On October 1, 2020, Defendant filed the present motion (Dkt. #76). On October 30, 2020,
Plaintiff filed his response (Dkt. #81). On November 6, 2020, Defendant filed its reply (Dkt. #83).
LEGAL STANDARD
Federal Rule of Evidence 702 provides for the admission of expert testimony that assists
the trier of fact to understand the evidence or to determine a fact in issue. FED. R. EVID. 702. In
Daubert v. Merrell Dow Pharmaceuticals, Inc., the Supreme Court instructed courts to function
as gatekeepers, and determine whether expert testimony should be presented to the jury. 509 U.S.
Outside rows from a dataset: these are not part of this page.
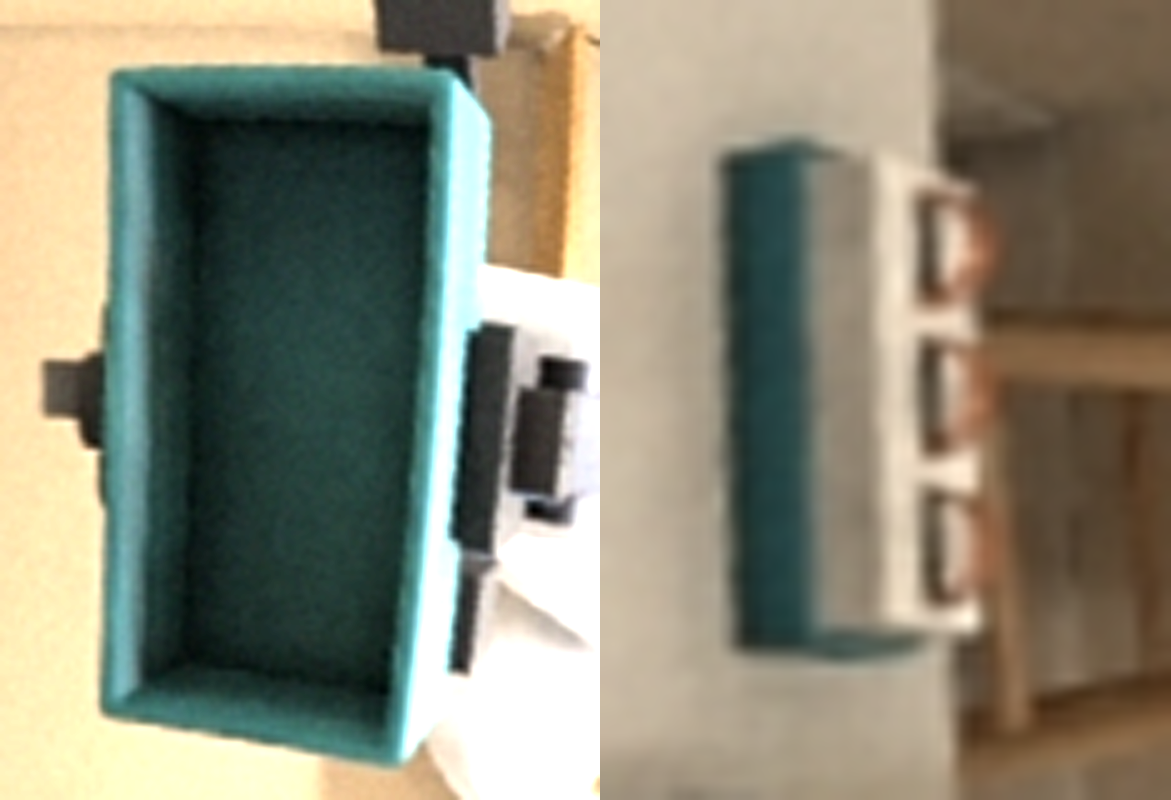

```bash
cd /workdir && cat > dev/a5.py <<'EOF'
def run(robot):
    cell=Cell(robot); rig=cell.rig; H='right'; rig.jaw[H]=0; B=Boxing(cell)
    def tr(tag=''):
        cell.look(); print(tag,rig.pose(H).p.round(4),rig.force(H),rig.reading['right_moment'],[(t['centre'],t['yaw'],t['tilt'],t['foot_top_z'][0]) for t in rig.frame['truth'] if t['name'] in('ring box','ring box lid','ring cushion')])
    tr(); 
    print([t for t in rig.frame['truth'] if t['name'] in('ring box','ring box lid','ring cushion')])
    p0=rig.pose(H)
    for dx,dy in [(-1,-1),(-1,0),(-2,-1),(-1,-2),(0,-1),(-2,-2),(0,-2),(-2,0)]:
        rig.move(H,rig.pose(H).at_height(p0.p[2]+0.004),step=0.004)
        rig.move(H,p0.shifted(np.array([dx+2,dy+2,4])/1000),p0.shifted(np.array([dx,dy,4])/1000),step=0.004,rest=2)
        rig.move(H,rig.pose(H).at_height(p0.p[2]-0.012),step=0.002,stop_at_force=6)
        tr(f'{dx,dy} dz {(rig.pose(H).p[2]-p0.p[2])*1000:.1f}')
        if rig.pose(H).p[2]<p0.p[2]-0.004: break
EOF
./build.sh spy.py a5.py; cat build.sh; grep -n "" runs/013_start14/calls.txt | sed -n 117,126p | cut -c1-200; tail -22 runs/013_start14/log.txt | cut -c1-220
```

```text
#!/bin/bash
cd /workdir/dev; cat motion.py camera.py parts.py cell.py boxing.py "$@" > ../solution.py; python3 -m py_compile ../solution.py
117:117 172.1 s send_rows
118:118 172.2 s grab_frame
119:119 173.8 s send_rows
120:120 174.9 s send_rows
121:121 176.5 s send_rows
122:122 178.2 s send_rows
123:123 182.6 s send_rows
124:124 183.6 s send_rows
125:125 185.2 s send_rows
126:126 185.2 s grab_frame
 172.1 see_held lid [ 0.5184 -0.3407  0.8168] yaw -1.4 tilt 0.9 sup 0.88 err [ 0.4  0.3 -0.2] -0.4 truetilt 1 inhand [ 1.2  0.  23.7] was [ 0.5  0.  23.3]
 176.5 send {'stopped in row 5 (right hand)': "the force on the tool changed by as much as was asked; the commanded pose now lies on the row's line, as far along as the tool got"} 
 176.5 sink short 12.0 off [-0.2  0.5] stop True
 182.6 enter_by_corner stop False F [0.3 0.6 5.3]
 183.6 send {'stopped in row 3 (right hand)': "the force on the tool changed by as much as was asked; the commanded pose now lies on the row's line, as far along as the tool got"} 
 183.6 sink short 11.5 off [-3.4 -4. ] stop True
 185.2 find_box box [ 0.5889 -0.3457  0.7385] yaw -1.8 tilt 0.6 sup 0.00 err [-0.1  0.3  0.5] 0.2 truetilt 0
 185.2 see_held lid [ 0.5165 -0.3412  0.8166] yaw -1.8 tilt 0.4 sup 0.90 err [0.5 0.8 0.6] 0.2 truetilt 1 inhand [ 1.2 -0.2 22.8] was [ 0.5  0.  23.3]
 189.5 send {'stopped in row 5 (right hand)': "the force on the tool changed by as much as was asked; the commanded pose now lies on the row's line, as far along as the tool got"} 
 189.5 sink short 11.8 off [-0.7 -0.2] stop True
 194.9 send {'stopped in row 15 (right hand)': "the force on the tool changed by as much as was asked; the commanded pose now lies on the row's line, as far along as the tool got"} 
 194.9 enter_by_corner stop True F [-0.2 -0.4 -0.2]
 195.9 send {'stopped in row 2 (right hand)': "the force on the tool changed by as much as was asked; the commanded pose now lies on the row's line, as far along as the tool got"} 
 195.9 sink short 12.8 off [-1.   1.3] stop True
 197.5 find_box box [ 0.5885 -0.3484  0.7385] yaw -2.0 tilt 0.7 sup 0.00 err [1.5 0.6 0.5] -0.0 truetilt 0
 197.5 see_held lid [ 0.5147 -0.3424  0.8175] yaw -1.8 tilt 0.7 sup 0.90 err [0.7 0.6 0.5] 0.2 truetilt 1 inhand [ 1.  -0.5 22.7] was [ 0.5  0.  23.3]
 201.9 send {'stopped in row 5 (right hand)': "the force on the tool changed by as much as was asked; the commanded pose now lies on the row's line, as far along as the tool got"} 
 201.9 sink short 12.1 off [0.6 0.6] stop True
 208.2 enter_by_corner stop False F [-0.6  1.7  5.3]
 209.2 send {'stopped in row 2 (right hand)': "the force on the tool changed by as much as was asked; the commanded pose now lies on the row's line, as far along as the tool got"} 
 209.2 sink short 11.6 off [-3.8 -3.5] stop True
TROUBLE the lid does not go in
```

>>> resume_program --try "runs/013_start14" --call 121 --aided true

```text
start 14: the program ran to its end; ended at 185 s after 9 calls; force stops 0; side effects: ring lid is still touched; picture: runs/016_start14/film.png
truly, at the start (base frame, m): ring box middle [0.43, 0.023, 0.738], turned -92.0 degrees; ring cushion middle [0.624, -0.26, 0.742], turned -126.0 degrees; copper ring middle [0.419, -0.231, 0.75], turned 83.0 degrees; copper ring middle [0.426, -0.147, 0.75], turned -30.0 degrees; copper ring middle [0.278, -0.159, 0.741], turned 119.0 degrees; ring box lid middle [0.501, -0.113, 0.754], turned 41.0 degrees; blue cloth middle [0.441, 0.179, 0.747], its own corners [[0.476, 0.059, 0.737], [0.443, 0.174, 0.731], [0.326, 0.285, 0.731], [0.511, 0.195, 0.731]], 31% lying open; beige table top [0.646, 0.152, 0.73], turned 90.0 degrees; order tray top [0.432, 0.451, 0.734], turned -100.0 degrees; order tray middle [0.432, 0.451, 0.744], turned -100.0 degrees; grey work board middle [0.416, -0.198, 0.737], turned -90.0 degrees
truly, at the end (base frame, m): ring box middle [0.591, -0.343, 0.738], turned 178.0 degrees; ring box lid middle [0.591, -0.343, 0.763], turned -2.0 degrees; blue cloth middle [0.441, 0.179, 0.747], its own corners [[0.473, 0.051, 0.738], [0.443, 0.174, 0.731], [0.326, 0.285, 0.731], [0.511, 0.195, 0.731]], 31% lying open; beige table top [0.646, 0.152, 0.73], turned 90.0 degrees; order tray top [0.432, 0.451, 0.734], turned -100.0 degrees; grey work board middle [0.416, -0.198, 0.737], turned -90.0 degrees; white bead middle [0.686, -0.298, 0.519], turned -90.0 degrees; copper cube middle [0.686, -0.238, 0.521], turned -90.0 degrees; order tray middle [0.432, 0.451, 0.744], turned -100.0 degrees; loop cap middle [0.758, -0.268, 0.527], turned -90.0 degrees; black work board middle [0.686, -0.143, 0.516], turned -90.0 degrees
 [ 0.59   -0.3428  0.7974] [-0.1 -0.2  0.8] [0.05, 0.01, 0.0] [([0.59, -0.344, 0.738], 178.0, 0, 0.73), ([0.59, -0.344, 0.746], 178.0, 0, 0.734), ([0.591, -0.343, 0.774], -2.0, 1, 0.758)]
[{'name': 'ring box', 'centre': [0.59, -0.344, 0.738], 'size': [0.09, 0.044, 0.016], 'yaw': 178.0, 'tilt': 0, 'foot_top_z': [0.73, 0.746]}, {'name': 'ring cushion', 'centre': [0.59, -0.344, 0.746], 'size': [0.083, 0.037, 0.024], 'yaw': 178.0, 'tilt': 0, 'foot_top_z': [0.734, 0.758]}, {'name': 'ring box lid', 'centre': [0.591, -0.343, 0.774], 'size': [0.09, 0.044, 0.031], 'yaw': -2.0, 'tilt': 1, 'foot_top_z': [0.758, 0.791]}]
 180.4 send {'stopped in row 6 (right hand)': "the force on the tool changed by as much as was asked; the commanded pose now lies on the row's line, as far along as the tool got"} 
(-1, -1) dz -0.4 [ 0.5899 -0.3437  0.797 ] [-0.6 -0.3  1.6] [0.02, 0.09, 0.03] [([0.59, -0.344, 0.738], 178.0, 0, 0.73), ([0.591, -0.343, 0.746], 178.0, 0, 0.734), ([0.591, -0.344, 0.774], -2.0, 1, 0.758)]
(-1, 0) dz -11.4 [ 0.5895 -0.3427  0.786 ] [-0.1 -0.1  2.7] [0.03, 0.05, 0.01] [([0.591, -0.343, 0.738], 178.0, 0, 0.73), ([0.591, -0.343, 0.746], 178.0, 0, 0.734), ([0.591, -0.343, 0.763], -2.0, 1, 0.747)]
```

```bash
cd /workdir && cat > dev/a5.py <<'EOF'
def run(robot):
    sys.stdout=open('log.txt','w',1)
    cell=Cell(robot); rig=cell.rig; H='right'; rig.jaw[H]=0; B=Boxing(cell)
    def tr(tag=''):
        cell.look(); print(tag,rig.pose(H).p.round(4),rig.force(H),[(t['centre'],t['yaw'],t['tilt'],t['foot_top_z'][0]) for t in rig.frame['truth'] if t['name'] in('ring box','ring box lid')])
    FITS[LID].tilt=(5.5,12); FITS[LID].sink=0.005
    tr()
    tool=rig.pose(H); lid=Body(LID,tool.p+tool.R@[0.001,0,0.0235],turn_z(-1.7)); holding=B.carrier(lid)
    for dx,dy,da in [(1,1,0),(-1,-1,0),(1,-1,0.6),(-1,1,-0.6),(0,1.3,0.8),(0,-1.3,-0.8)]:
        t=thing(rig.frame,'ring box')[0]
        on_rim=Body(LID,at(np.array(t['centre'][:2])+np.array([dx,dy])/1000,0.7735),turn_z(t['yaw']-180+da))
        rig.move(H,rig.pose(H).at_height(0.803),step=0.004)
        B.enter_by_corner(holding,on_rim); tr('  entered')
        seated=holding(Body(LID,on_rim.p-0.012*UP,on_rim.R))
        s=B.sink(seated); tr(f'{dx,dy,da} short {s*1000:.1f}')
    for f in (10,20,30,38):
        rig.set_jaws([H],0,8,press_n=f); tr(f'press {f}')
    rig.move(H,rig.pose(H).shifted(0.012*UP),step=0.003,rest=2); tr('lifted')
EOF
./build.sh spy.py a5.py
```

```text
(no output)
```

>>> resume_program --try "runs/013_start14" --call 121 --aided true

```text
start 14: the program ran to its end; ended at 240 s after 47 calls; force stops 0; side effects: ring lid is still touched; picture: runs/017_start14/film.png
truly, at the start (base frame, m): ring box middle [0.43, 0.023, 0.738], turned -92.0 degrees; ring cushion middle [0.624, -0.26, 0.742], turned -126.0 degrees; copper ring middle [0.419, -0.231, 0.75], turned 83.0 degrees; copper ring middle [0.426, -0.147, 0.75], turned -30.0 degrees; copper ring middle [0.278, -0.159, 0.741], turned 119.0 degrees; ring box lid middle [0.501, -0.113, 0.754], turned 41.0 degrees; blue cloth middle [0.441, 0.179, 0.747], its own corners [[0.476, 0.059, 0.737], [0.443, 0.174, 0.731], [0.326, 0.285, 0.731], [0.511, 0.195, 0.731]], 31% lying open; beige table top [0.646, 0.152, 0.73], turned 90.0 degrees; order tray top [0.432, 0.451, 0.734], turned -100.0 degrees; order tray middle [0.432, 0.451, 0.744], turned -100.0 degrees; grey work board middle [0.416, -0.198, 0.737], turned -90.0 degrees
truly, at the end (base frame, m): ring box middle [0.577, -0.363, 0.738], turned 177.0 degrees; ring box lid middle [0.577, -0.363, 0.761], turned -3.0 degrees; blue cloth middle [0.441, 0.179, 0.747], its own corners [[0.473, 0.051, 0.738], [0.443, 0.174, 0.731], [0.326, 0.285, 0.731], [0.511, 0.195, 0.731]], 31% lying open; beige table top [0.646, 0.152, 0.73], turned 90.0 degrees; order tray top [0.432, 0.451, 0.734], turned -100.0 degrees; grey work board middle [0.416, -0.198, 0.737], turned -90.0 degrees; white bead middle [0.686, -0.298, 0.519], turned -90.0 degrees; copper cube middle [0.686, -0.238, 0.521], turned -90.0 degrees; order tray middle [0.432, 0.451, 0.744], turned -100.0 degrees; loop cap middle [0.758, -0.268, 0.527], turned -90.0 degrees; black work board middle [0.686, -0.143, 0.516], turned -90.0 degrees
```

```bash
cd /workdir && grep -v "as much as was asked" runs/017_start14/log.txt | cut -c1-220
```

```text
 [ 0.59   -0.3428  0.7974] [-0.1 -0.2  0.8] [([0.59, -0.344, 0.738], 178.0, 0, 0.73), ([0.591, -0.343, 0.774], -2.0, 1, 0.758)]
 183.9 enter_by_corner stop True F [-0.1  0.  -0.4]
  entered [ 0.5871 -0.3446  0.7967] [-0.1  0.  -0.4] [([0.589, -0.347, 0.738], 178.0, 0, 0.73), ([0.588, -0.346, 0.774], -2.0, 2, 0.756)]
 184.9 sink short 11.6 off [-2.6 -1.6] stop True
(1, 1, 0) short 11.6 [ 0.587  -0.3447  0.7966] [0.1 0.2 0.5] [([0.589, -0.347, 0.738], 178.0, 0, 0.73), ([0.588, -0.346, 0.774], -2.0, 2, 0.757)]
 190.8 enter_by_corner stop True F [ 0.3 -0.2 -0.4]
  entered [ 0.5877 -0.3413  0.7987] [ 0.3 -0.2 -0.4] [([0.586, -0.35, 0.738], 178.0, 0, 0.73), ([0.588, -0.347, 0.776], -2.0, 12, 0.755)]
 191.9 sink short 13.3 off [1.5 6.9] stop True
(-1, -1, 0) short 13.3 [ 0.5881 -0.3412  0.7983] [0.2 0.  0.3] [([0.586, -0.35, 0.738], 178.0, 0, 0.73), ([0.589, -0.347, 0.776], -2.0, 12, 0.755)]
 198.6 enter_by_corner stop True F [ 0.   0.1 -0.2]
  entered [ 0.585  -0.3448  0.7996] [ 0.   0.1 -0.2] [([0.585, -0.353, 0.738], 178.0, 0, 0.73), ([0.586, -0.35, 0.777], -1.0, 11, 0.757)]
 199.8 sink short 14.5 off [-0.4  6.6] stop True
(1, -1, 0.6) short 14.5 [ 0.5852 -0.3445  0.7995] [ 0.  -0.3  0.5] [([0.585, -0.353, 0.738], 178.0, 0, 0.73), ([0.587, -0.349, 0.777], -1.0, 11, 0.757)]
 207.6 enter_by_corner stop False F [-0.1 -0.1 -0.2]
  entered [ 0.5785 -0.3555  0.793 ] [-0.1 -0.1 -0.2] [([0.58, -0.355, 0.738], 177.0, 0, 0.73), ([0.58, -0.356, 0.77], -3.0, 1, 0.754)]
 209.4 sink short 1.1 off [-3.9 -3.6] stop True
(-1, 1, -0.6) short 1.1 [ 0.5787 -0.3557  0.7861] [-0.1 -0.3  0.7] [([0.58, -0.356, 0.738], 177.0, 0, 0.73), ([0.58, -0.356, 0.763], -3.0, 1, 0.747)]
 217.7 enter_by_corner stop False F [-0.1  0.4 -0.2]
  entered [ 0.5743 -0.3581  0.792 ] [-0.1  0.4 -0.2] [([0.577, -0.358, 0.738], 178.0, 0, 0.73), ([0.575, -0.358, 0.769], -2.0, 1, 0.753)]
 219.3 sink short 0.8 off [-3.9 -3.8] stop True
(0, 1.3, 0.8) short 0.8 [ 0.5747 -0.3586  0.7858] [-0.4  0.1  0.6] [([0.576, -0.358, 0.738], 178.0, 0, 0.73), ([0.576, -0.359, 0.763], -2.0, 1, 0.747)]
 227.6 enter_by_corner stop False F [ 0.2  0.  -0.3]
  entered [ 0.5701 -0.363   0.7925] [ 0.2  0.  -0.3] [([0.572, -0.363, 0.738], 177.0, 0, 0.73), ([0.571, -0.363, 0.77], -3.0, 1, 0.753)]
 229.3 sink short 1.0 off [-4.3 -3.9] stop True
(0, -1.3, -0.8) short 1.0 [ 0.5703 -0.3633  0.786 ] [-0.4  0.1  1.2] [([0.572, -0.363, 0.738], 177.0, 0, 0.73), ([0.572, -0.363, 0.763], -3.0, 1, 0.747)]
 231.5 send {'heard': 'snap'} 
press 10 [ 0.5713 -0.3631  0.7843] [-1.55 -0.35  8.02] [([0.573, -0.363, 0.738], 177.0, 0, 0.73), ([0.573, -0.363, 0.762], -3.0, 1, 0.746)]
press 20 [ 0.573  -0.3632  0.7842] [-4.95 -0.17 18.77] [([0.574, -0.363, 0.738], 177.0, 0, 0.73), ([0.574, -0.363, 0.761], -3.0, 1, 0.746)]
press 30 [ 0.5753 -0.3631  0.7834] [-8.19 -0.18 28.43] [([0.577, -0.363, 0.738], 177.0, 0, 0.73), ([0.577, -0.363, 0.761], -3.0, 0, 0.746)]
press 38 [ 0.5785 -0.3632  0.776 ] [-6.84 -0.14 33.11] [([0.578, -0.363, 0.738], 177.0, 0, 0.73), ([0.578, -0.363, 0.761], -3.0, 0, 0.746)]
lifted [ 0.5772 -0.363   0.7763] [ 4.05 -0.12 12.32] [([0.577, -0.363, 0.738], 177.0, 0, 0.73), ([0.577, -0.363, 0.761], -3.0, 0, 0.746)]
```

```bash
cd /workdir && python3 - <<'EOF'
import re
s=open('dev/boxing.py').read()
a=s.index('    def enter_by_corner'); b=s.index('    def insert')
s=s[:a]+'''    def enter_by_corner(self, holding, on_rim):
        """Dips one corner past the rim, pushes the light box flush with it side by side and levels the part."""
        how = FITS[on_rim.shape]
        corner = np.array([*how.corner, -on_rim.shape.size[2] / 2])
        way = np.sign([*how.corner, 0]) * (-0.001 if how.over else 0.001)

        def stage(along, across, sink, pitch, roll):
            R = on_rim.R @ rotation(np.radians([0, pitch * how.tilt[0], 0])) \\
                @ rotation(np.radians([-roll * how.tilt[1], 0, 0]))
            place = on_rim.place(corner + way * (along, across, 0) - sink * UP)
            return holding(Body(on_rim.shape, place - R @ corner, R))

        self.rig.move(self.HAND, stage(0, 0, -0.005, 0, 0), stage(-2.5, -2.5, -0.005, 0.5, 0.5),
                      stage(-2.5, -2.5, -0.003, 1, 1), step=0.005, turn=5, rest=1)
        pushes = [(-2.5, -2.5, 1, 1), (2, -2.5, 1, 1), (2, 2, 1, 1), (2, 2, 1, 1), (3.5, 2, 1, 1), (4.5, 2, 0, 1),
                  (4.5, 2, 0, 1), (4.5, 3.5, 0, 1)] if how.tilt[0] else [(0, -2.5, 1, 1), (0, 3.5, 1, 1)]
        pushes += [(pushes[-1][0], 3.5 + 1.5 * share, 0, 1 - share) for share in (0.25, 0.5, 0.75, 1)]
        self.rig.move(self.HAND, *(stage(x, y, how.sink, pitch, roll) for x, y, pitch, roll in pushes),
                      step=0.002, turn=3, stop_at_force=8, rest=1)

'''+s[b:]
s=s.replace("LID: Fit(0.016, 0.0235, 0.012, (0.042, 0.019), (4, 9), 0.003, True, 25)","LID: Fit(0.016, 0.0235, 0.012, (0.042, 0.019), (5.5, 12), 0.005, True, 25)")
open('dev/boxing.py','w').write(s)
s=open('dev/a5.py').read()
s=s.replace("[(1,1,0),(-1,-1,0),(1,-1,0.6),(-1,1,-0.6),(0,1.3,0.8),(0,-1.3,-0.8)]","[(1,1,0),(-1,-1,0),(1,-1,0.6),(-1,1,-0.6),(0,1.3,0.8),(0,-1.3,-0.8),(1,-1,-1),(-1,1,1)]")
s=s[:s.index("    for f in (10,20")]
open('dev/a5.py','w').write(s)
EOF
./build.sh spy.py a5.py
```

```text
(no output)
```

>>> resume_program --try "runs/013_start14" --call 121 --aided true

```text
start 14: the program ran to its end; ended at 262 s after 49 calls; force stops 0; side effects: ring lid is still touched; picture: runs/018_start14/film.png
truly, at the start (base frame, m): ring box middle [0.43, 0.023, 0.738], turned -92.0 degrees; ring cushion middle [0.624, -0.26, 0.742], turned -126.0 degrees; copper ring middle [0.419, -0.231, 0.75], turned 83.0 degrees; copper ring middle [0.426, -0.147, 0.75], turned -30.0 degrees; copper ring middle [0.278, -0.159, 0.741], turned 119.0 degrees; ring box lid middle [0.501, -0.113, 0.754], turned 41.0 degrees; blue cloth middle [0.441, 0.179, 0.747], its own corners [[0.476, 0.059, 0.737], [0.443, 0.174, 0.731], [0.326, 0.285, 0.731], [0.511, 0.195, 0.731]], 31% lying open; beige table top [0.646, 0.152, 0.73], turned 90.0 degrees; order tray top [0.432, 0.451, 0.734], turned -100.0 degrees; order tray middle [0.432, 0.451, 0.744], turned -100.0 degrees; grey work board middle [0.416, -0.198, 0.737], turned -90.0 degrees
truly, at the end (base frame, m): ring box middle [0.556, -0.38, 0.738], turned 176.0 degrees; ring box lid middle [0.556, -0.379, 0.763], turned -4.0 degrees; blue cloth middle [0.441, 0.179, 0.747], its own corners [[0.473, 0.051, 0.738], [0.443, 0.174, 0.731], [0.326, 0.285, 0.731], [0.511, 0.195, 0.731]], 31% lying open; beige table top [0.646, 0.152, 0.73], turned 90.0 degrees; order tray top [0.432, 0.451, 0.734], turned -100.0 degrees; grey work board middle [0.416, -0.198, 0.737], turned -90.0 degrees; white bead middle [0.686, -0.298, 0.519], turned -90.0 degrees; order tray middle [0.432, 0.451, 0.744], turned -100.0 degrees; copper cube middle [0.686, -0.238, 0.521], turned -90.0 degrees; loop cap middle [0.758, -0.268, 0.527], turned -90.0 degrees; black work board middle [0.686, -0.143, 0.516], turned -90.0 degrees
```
579, 590–93 (1993). Courts act as gatekeepers of expert testimony “to make certain that an expert,
whether basing testimony upon professional studies or personal experience, employs in the
courtroom the same level of intellectual rigor that characterizes the practice of an expert in the
relevant field.” Kuhmo Tire Co. v. Carmichael, 526 U.S. 137, 152 (1999).
The party offering the expert’s testimony has the burden to prove that: (1) the expert is
qualified; (2) the testimony is relevant to an issue in the case; and (3) the testimony is reliable.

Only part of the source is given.